Doctors from the German Hospital Sharite, who are treating the Russian opposition leader Alexei Navalny, contacted Bulgarian colleagues involved in the treatment of businessman Emelian Gebrev, who was poisoned in 2015 in Sofia. According to Der Spiegel, experts suggest that Navalny was exposed to a substance from the same family of organophosphates as Gebrev.
This family includes insecticides such as E605, as well as nerve toxins such as sarin and the even more potent drug Novichok, developed in Russian laboratories. The classic antidote is the injection of atropine. This is how Navalny is now treated.

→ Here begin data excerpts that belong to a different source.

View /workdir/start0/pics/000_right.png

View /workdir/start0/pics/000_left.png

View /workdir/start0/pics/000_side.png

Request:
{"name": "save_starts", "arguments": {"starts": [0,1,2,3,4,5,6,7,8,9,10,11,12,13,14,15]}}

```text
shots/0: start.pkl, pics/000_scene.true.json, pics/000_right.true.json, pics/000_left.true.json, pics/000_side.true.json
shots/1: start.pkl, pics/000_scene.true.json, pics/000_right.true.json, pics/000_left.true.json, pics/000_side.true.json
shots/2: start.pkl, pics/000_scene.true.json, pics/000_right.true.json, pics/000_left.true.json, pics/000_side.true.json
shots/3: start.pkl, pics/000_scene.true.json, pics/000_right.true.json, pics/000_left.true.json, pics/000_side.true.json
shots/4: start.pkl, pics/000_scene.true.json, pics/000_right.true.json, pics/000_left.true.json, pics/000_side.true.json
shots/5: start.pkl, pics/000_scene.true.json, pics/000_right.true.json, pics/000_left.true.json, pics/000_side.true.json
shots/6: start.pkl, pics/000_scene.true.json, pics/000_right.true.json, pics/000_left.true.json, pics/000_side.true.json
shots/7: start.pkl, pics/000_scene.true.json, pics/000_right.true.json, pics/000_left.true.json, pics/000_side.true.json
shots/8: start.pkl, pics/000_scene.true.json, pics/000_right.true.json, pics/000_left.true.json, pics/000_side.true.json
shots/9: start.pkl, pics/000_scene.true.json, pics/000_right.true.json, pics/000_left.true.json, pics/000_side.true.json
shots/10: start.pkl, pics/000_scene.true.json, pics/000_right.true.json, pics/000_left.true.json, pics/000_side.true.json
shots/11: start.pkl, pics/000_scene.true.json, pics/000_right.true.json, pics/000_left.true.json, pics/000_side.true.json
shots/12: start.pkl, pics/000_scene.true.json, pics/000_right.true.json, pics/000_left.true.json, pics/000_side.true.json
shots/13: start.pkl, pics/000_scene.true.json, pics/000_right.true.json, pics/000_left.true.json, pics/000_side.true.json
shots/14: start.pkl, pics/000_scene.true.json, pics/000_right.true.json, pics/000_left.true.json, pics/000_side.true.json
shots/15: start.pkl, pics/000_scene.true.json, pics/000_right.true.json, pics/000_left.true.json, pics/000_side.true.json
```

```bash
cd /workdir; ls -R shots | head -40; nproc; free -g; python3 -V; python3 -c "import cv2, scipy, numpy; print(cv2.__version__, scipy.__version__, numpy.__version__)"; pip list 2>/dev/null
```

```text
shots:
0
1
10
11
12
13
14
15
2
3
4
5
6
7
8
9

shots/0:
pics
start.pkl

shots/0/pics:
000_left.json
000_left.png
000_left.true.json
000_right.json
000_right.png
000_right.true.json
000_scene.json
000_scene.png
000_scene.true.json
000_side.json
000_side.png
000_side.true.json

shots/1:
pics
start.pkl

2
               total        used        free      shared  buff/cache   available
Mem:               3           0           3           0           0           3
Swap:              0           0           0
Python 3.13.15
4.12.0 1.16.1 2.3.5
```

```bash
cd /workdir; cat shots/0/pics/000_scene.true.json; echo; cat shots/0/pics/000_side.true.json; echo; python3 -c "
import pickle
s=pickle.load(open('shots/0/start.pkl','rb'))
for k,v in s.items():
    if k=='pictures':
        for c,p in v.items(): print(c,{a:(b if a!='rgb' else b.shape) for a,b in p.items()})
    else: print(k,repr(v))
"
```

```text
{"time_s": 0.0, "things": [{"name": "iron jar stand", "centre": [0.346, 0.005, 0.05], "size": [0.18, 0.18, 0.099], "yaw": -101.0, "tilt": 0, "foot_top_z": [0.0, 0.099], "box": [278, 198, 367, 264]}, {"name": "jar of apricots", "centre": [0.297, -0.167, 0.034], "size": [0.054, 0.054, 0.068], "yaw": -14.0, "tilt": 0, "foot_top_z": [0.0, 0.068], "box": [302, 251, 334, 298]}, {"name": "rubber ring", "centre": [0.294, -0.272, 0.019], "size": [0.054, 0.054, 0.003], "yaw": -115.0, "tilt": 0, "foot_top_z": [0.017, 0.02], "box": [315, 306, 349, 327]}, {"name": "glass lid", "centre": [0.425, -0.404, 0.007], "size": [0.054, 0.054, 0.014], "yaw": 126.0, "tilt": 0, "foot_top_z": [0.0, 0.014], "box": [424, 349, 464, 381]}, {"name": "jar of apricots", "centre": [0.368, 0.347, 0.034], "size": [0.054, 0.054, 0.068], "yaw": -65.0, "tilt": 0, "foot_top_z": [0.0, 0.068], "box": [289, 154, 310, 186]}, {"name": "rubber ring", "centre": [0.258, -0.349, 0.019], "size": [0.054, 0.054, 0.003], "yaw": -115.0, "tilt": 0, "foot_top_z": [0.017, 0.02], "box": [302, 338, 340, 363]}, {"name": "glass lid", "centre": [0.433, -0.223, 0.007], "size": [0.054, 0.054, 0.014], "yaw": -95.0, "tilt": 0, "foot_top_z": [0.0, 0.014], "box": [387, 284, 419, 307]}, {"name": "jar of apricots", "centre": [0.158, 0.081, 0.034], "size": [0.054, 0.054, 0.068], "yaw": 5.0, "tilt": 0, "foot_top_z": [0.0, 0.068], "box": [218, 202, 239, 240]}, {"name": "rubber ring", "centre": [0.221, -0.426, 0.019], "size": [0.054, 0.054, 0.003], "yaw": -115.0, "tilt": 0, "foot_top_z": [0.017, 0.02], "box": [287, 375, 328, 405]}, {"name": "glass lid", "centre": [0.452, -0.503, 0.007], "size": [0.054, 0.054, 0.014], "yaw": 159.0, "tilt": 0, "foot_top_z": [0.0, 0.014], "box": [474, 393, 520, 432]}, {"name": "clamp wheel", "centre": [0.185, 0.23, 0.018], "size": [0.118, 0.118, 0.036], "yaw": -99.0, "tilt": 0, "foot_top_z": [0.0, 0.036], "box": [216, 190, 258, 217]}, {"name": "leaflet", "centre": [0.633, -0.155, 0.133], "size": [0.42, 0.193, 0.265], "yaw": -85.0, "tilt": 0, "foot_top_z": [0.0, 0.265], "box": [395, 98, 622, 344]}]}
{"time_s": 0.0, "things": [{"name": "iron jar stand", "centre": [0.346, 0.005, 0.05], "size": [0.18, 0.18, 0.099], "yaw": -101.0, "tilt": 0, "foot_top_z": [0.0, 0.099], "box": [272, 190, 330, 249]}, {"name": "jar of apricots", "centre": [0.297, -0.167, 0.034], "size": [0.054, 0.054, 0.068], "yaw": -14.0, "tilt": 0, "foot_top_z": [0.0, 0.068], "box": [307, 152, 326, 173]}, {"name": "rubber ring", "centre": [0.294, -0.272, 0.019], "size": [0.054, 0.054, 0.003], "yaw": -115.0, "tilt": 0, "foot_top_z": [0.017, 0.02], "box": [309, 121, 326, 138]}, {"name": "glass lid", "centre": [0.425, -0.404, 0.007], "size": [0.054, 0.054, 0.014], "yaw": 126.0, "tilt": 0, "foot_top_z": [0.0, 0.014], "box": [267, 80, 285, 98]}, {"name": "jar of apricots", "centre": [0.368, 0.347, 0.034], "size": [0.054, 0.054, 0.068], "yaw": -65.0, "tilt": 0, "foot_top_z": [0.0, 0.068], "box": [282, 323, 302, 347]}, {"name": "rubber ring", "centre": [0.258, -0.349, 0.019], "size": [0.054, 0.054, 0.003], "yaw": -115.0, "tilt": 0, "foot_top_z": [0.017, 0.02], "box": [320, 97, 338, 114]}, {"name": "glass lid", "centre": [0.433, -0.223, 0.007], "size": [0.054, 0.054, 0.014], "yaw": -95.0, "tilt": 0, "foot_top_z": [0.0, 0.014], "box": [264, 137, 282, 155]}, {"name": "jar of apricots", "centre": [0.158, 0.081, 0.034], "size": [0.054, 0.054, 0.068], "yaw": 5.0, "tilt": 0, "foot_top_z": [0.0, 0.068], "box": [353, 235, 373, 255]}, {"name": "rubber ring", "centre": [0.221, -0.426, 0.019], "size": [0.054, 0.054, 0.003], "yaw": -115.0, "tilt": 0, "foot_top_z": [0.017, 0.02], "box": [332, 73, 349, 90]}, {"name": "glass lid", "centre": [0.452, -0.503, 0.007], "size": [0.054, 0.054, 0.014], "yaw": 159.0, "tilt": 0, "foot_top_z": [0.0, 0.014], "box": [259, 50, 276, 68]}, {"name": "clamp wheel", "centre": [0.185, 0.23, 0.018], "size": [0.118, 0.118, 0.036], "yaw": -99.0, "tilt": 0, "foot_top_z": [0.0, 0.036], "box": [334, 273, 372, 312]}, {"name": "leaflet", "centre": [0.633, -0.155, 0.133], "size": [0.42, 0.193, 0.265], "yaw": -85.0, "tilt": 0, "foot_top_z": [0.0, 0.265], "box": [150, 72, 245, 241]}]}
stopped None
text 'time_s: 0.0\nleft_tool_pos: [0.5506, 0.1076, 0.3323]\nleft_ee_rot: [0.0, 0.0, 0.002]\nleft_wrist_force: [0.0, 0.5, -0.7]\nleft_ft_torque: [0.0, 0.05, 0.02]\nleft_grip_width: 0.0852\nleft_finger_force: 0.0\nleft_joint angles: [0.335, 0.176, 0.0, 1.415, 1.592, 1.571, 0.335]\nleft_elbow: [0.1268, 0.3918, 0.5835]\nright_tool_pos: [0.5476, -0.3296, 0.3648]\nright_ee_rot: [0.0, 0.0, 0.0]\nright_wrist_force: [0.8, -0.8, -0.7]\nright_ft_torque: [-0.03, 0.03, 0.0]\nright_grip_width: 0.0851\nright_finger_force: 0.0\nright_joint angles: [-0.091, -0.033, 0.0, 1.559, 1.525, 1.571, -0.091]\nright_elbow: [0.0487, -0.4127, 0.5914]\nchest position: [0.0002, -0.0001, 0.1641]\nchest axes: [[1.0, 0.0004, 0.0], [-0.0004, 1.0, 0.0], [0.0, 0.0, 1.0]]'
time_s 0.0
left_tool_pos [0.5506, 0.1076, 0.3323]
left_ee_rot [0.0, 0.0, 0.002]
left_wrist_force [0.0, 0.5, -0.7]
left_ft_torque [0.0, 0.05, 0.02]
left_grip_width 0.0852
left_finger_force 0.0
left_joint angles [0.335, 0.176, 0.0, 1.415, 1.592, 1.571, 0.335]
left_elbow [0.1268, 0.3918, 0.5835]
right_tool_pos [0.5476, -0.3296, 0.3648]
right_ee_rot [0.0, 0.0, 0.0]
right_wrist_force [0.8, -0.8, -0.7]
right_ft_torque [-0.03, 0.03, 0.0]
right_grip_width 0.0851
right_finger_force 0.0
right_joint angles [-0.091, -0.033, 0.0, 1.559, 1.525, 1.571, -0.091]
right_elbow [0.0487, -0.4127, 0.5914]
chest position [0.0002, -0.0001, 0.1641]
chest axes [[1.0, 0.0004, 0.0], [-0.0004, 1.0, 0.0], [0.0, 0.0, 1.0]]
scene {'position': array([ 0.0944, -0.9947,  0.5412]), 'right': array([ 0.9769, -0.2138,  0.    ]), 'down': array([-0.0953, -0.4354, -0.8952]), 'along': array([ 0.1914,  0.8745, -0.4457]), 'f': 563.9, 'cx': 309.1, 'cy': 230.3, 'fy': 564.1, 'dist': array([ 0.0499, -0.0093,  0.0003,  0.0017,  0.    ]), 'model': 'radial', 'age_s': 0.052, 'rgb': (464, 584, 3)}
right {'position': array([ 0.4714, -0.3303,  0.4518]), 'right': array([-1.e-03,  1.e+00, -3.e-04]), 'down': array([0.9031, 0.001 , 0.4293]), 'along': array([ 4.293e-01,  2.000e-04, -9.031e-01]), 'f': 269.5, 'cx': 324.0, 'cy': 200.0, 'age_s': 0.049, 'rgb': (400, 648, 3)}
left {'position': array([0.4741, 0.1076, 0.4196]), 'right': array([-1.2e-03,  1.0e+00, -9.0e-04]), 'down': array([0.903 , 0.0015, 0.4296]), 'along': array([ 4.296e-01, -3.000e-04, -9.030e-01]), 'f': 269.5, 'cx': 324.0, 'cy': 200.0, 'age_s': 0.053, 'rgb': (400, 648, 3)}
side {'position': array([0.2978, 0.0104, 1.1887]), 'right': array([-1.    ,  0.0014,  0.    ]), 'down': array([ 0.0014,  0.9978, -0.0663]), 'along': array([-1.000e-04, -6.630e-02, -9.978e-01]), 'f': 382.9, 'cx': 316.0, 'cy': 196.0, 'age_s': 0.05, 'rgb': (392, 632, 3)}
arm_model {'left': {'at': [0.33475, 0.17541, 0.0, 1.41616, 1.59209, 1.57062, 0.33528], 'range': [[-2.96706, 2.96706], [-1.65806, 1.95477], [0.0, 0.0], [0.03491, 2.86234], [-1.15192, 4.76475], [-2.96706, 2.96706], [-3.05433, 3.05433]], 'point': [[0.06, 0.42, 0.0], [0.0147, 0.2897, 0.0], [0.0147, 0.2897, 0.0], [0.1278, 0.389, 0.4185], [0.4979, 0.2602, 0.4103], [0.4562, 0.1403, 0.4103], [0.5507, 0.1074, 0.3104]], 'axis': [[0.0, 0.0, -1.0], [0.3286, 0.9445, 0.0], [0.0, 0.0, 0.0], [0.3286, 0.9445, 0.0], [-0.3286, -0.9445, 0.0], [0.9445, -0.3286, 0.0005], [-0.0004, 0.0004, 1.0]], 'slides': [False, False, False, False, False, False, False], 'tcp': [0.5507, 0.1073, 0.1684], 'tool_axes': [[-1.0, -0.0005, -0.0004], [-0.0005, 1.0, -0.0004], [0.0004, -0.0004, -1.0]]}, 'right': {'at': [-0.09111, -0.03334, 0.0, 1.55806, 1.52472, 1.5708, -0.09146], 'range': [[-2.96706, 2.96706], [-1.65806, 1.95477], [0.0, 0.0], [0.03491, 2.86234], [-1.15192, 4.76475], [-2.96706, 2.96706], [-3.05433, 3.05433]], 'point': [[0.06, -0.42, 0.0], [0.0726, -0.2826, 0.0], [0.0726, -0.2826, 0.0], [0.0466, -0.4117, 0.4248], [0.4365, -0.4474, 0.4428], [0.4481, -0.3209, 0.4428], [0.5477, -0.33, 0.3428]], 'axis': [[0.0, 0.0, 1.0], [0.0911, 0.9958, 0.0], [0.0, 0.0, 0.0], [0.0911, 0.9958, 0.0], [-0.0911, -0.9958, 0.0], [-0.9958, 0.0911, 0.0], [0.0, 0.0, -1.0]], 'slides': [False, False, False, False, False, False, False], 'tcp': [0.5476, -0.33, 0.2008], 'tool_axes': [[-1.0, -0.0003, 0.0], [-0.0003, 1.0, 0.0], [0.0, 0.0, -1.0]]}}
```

On April 24, 2015, Gebrev was hospitalized after he lost consciousness at a reception he was hosting in Sofia. Around the same time, his son and one of the top managers of his company fell ill. All three were hospitalized with symptoms of severe poisoning. The Laboratory of the University of Helsinki, specializing in chemical poisons, was able to identify traces of two organophosphates, which indicated that the entrepreneur was poisoned with a nerve agent belonging to the Novichok family.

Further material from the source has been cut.